GR L 24107; (April, 1979) (Digest)
G.R. No. L-24107. April 30, 1979.
MELITONA VDA. DE ARCEO, et al., plaintiffs-appellants, vs. LAURO L. GO and JACINTA S. GO, defendants-appellees.
FACTS
On July 6, 1944, Eusebio Arceo sold two contiguous residential parcels of land in Mogpog, Marinduque, to Jacinta S. Go under a deed of sale with a right to repurchase within one year. The Go spouses immediately took possession, secured a tax declaration, and later obtained a Torrens title for a portion of the property. Over the years, they mortgaged and sold parts of the land to third parties. In a prior partition case (Civil Case No. 654) involving the Arceo estate, the court in 1947 issued an order approving a project of partition but excluded the subject lots due to an intervention filed by the Gos’ counsel. Subsequently, in 1955, in another case (Civil Case No. 903) filed by Pilar Arceo to recover her alleged share, the court upheld the validity of the 1944 pacto de retro sale and declared the Gos as entitled owners.
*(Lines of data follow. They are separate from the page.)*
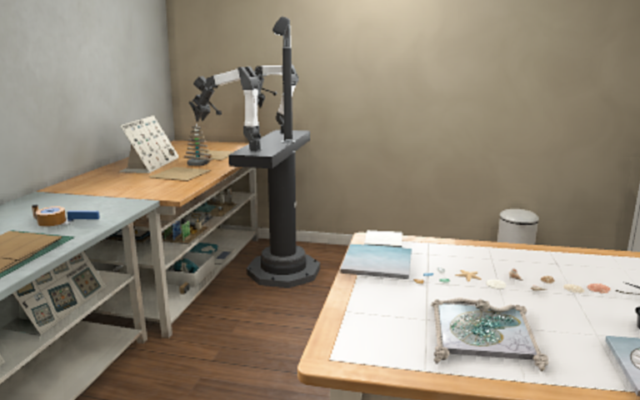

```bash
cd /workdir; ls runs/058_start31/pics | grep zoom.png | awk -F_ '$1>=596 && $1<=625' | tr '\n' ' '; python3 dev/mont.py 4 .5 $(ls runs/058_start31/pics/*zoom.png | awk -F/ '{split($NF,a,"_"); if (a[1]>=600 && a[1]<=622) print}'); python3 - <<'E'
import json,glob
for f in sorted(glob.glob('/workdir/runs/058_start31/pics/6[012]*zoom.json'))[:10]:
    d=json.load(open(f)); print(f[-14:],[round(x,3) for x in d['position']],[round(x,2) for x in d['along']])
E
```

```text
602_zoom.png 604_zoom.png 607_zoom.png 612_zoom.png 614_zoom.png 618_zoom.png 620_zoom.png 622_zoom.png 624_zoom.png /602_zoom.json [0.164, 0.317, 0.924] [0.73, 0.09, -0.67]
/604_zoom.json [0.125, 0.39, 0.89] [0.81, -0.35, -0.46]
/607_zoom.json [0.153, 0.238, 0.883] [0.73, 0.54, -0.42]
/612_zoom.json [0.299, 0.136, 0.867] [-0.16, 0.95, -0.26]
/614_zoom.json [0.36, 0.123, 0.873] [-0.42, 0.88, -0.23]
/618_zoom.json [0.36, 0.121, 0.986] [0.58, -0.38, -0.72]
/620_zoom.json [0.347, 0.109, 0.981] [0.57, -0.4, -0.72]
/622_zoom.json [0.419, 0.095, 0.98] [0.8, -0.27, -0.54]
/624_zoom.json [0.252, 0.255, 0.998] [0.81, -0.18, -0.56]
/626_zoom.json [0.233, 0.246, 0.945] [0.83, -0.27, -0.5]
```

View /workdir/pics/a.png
On February 18, 1964, the heirs of Eusebio Arceo filed the present complaint (Civil Case No. 1290) against the Gos. They sought reconveyance of the property, alleging that the 1944 contract was an equitable mortgage and that they were entitled to redeem it. The defendants moved to dismiss the complaint on grounds including prescription and bar by prior judgment. The trial court granted the motion to dismiss, and the plaintiffs’ motion for reconsideration was denied, prompting this appeal.
ISSUE
Whether the action for judicial declaration that the contract is an equitable mortgage and for reconveyance has prescribed.
RULING
Yes, the action has prescribed. The Supreme Court affirmed the trial court’s dismissal. The contract in question was executed on July 6, 1944. The appellants’ cause of action, which seeks to recharacterize the pacto de retro sale as an equitable mortgage and to recover the land, is subject to prescription. Citing the precedent in Fernandez vs. Fernandez, the Court ruled that the right to question the nature of such a transaction, as well as any action to recover the land, prescribes ten years after the vendor’s right to repurchase is extinguished and ownership is consolidated in the vendee. In this case, the one-year redemption period expired in 1945. The Gos’ ownership was effectively consolidated thereafter, and any impugnment of the contract’s nature should have been made within ten years from that consolidation. The filing of the complaint in 1964, nearly twenty years after the execution of the deed, was clearly beyond the prescriptive period. The defense of prescription is a valid ground for dismissal, rendering a discussion on the ground of res judicata unnecessary. The judgment was affirmed with costs against the appellants.